Mitten im ersten, im dicksten Schwarm humpelte an einem derben Eichenstocke ein Mütterchen vom Lande, dem kurze, graue Haarsträhnen unter dem schwarzseidenen Kopftuch hervorhingen. Die eine, durch die Franzen des buntgeblümten Brusttuches fast ganz verdeckte Hand mit Gebetbuch und Rosenkranz gegen die Brust gedrückt, schritt sie mühselig davon, als wollten die in blauen Baumwollstrümpfen und Bundschuhen steckenden Füße sie nicht mehr tragen, mit dem Stocke aber tastete sie trotz der großen Hornbrille, zuweilen den Weg suchend, an den Mauern der Häuser entlang. Ab und zu blieb sie auch, neue Kräfte sammelnd, stehen, sah sich um und ging dann wieder langsam und müde weiter.

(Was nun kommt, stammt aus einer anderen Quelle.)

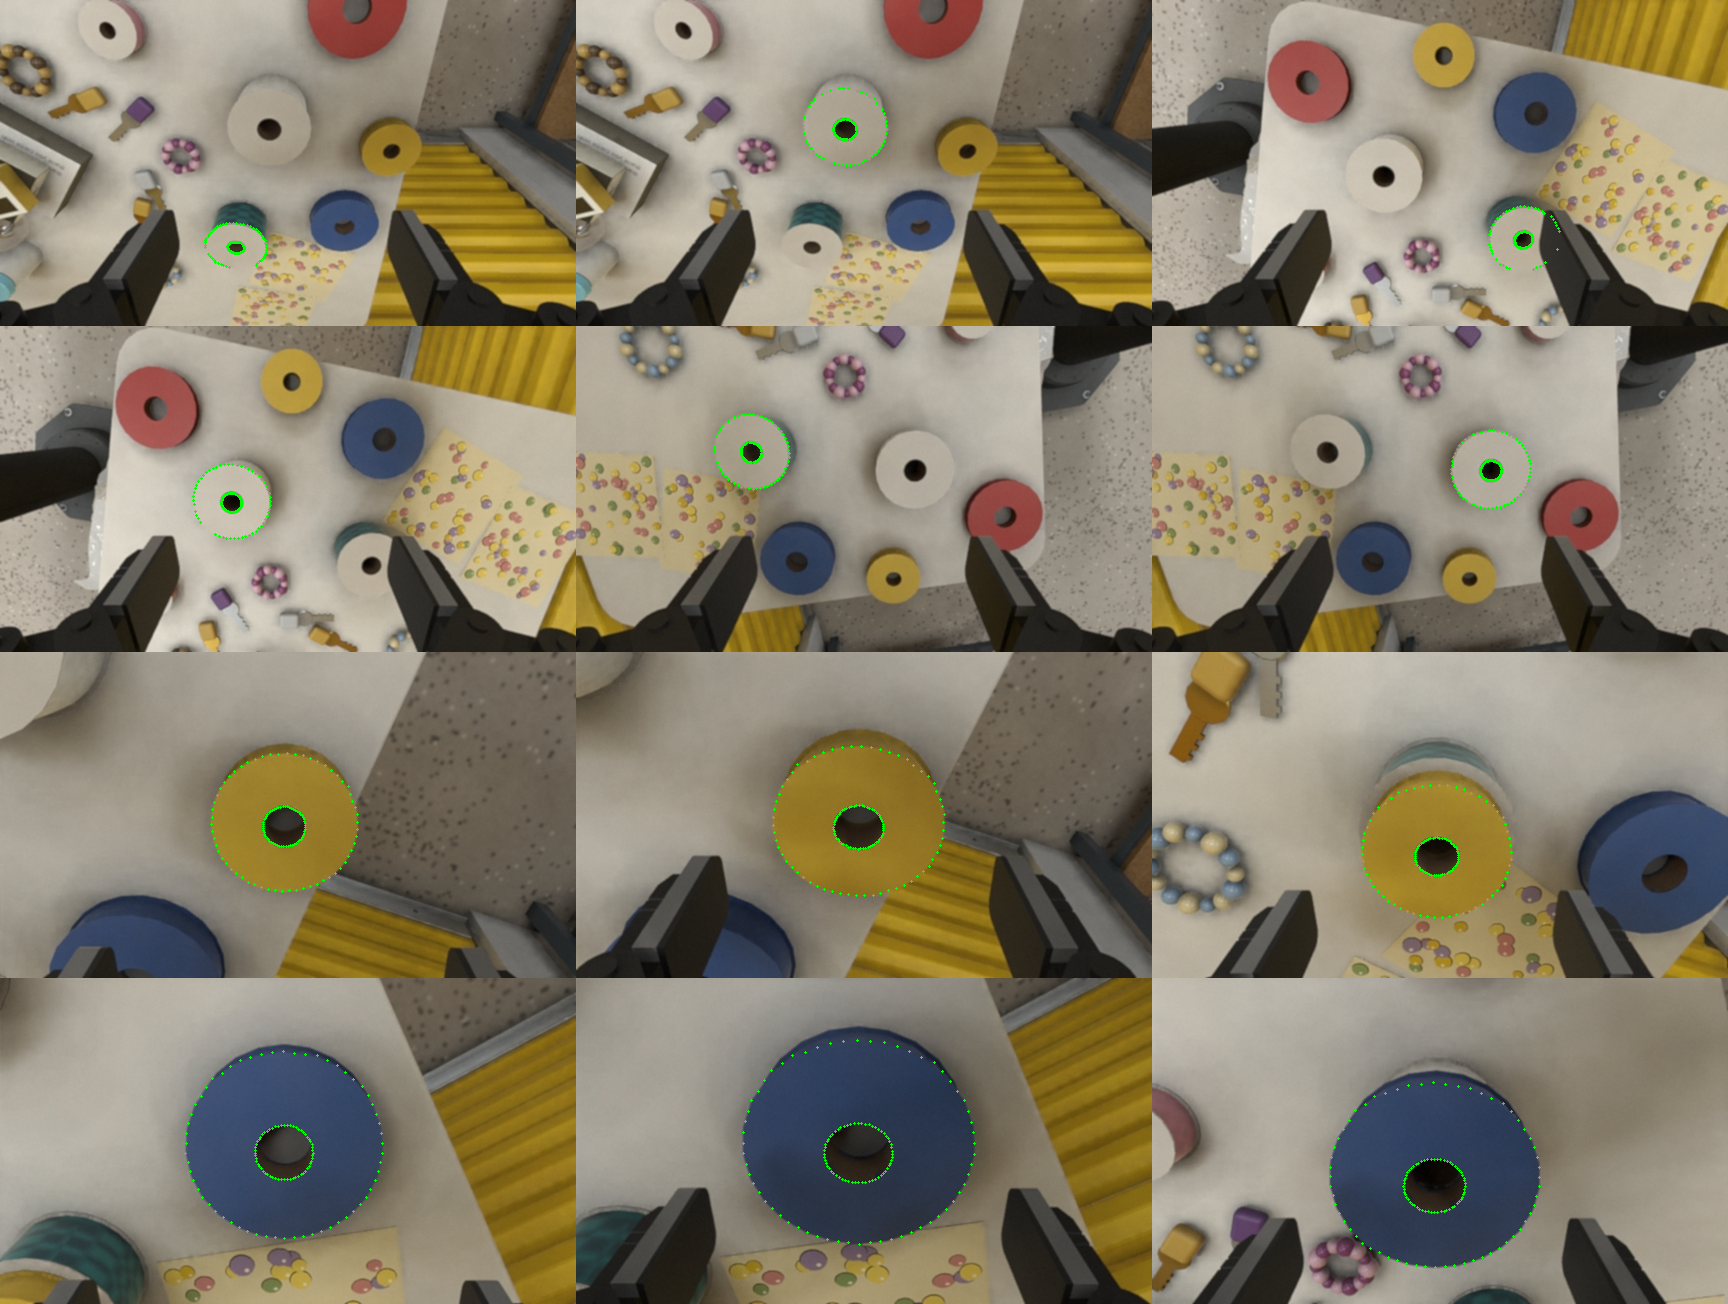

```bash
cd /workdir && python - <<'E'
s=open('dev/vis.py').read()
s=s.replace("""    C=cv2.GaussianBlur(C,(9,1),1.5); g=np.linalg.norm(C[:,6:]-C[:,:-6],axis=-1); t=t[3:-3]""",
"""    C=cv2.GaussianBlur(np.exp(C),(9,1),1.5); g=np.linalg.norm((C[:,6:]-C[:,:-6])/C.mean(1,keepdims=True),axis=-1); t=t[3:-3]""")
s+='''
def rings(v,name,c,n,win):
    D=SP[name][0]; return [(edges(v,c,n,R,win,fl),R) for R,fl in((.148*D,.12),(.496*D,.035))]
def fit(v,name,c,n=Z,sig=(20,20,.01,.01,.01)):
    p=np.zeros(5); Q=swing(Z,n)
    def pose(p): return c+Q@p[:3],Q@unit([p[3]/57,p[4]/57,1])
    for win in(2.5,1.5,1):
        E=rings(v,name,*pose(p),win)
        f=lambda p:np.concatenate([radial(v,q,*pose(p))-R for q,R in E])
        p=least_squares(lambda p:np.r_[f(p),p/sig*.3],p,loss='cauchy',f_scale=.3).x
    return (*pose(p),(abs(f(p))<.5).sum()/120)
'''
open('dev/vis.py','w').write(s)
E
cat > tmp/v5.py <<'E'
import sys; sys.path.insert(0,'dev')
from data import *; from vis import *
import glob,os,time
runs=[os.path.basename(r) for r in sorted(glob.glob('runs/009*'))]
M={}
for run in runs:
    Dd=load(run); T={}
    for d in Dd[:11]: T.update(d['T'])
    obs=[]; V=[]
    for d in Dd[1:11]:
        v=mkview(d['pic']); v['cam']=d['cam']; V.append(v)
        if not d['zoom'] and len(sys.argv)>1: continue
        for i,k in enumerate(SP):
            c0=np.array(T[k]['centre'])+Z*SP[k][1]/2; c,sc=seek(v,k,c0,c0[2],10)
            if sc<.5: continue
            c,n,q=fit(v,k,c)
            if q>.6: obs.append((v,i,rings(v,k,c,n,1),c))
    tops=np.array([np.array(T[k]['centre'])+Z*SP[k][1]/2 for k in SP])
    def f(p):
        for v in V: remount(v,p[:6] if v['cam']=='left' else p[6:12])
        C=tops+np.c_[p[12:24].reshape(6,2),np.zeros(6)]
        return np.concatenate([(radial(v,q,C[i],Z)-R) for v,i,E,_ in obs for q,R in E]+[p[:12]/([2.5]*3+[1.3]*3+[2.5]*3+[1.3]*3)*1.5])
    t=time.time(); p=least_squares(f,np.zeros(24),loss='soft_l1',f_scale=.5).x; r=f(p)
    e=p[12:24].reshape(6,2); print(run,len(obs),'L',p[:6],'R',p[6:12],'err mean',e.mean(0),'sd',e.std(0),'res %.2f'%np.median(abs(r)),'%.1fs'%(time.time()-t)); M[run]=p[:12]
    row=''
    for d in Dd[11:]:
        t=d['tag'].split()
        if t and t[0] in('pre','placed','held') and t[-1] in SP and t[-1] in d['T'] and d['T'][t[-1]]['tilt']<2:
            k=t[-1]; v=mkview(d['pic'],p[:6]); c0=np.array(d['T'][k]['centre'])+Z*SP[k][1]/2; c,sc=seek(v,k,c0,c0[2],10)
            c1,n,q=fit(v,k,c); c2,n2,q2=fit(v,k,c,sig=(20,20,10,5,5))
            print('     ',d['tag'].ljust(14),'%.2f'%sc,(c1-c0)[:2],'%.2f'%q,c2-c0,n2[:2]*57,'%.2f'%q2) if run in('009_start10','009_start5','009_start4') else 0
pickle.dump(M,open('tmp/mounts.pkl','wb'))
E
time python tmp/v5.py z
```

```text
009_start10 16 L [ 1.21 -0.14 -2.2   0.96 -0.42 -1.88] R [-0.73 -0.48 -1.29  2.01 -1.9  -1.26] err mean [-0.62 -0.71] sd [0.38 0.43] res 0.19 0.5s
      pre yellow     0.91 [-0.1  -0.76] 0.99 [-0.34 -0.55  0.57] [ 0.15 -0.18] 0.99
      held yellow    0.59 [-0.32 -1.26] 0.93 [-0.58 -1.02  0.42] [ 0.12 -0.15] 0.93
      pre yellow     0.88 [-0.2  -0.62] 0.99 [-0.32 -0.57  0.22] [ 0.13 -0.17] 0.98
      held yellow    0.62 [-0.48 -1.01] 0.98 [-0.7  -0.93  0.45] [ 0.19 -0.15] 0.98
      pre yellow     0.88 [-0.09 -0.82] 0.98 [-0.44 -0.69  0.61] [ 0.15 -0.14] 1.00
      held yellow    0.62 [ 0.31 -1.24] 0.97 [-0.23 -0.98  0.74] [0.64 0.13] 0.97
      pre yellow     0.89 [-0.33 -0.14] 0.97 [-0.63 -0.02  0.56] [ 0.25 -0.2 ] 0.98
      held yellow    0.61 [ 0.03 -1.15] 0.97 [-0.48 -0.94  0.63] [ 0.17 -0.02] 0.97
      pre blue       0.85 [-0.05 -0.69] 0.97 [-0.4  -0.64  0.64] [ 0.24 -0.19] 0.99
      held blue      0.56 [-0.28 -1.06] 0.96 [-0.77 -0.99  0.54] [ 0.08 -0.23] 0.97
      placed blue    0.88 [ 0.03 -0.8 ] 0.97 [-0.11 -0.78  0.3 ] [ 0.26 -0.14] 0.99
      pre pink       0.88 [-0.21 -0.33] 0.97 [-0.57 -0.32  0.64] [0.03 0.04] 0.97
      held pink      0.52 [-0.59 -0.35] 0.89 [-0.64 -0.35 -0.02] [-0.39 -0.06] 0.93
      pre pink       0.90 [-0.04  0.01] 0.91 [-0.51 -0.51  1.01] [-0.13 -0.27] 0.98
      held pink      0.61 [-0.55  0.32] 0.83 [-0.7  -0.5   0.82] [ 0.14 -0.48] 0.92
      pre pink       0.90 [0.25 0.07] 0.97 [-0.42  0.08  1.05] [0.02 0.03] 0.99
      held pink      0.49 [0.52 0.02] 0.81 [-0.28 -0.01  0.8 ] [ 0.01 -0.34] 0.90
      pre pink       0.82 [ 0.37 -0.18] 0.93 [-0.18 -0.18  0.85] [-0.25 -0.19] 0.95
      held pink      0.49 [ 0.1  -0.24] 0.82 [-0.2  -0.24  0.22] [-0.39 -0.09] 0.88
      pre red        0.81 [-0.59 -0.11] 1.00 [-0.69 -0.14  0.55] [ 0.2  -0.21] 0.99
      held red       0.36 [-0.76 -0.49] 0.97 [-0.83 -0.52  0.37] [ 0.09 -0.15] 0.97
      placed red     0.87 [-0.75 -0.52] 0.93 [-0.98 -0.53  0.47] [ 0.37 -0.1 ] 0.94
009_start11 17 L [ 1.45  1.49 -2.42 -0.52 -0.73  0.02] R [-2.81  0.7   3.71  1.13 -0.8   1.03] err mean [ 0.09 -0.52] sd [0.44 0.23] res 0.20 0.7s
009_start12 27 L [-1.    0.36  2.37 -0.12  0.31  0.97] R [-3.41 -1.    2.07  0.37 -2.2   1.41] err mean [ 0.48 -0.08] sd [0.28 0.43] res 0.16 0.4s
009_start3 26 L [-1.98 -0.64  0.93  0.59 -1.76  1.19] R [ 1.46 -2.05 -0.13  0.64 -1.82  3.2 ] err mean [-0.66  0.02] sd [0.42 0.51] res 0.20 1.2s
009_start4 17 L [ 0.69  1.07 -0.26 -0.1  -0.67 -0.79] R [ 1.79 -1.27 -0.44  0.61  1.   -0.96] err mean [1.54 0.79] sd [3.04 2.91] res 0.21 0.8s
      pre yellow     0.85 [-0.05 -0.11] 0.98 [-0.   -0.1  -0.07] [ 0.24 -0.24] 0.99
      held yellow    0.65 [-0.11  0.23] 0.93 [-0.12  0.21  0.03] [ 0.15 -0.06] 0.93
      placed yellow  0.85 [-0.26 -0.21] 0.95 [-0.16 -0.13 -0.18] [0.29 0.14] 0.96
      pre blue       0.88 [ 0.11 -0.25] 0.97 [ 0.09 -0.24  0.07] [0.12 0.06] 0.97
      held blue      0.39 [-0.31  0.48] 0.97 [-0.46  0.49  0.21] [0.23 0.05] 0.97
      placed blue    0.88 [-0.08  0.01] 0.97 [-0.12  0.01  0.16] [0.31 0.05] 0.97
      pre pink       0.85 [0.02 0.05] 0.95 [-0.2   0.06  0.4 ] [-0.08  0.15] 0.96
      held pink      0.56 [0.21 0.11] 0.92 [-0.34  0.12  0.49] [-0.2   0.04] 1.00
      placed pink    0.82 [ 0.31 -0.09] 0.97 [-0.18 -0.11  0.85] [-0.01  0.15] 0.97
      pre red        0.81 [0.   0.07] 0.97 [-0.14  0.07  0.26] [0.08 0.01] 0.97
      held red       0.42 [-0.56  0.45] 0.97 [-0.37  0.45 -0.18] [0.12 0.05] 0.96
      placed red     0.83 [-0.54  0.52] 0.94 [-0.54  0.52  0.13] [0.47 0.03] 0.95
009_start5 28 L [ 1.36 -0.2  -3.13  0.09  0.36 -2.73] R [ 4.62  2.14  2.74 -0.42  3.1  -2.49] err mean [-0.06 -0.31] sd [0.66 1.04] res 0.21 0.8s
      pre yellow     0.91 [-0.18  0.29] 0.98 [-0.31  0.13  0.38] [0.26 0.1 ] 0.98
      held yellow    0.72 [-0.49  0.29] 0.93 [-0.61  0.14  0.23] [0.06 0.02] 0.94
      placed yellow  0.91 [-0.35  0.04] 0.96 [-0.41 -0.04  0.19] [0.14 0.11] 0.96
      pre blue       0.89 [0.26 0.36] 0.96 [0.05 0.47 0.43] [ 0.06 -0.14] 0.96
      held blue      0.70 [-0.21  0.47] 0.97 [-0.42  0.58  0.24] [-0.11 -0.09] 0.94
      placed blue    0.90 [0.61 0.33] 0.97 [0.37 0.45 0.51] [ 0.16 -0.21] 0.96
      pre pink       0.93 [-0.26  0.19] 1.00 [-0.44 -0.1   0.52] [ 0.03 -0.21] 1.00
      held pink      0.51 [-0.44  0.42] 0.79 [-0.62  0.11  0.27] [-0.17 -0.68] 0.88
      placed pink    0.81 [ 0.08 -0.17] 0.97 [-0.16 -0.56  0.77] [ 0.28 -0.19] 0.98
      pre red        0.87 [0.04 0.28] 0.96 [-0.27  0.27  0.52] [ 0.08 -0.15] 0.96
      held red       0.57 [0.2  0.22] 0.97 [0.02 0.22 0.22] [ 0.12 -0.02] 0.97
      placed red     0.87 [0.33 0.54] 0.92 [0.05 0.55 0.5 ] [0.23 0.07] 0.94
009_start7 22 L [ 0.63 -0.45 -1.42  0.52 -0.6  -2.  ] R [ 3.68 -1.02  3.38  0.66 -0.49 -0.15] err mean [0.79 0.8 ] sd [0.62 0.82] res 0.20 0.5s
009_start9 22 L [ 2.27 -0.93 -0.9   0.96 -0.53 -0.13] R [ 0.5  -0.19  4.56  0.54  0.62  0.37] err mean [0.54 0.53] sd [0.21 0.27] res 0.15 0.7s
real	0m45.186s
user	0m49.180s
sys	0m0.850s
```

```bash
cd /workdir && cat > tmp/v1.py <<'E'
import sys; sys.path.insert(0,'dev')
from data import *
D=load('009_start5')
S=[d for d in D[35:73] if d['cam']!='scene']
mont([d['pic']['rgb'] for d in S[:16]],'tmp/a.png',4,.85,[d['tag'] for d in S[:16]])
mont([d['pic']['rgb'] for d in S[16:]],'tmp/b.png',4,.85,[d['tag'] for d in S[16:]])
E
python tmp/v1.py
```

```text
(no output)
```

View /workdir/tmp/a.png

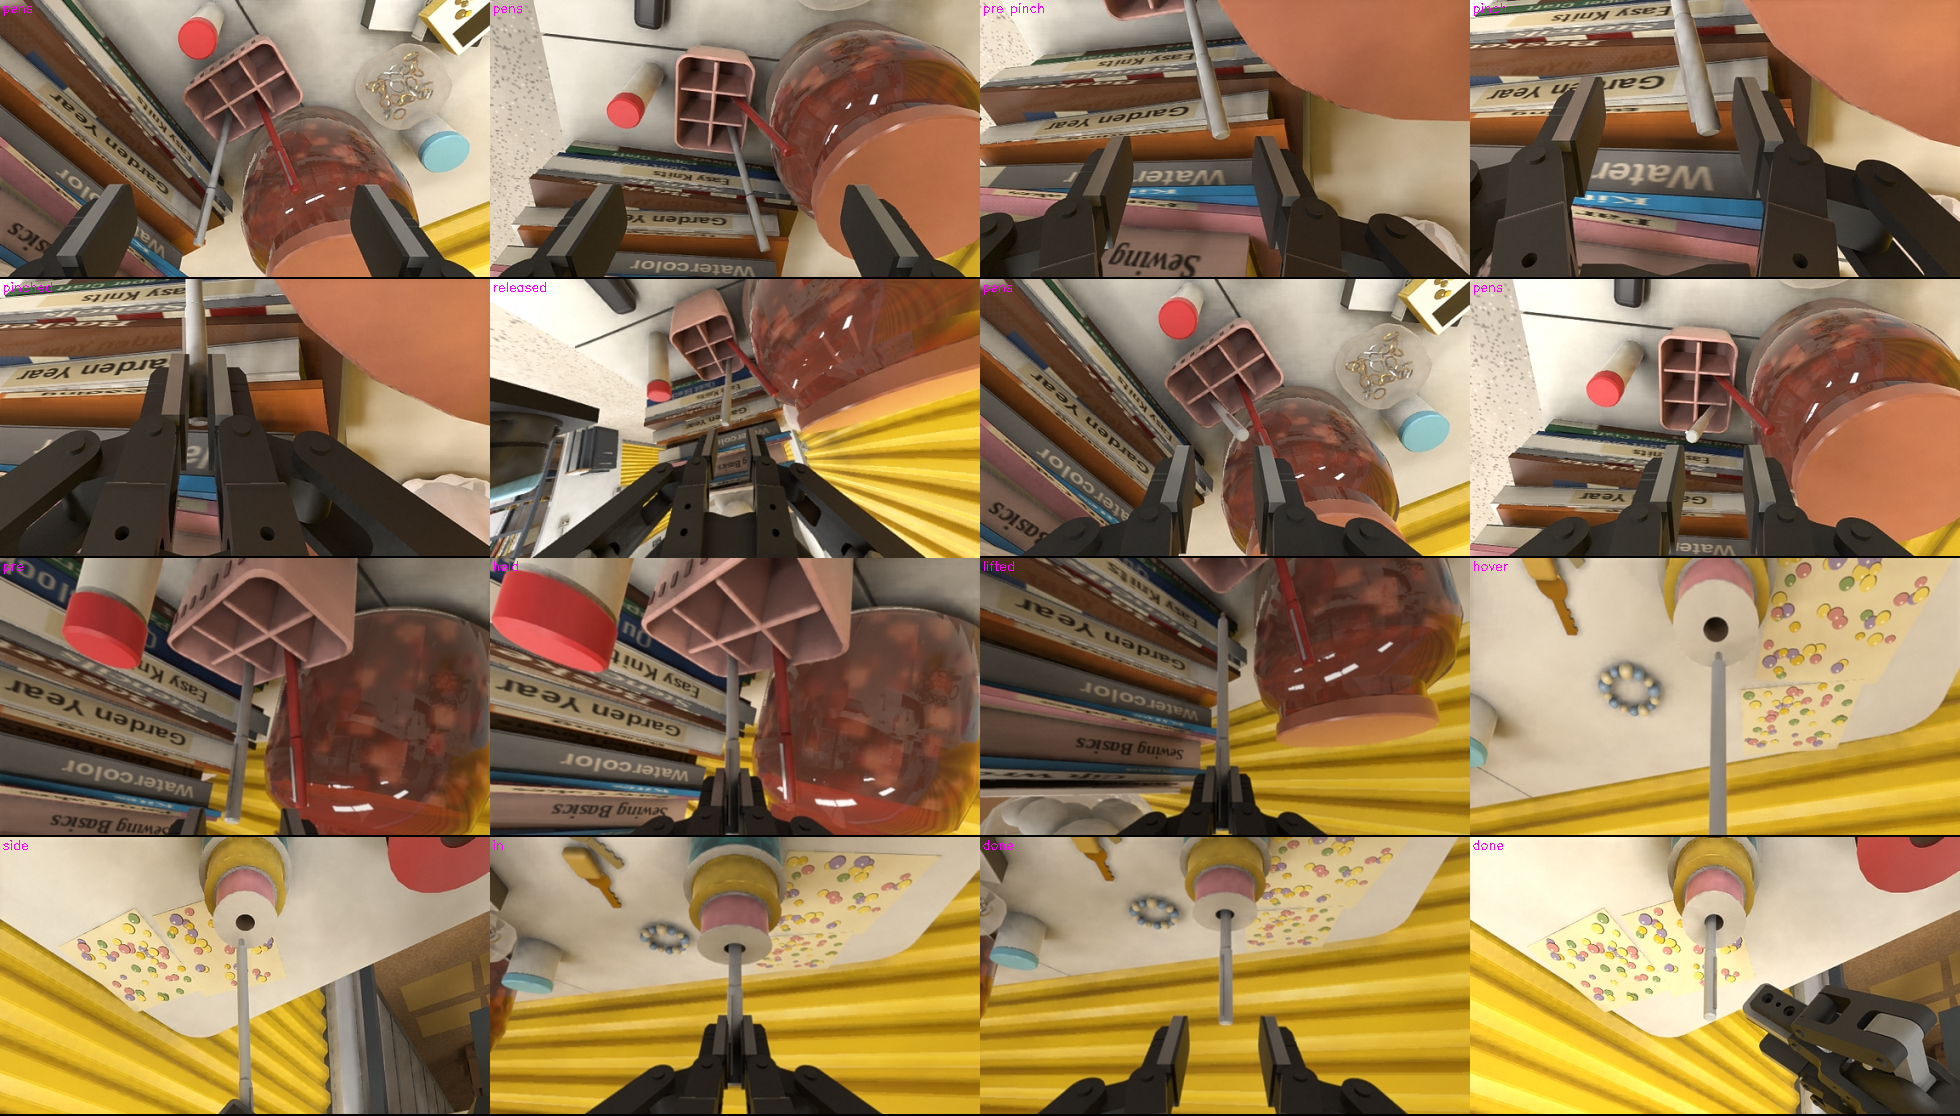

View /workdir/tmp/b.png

So trieb sie es eine starke Viertelstunde, bis sie etliche Straßen von der Kapelle entfernt, zu einem Einspänner-Standplatz gelangte. Hier blieb sie wieder stehen, schaute wieder rund umher, dann trat sie an einen der Mietwagen heran, dessen Lenker träge neben seinem träumenden Pferds lehnte und fragte: »Was kost's bis zum Bahnhof?«

Der Kutscher sah sich die gebrechliche, am Stocke schwankende Gestalt von oben bis unten an, dann antwortete er gutmütig: »Für Enk bloß fufz'g Heller. Wohin geht die Reise?«

»Heim.«

»Und wo seid's doham?«

»Z' Höflach.«

»Na, dös is net arg weit. – Steigt's ein, Mütterl!«

Und gehalten und geschoben von dem mitleidigen Kutscher kletterte die Frau ächzend in den Wagen. Zwei Minuten später zog das alte Pferd an und das Gefährt rollte behaglich vom Platze, dem Bahnhof zu.

Die Bäuerin lehnte sich aufschluchzend in die Kissen zurück, faltete die Hände und sprach flüsternd, aus tiefstem, andachtsvoll gesinntem Herzen heraus: »Guter Gott, der du mich so sicher geführt hast, ich danke dir tausend- und tausendmal!«

Nicht einmal einen einzigen flüchtigen Blick hatte der vor dem Hause der Barmherzigen patrouillierende Geheimagent für das humpelnde Weiblein in der Landestracht gehabt.

»Es soll mir ein gutes Omen sein für meinen morgigen Gang zu Karamanoff,« dachte Lisaweta.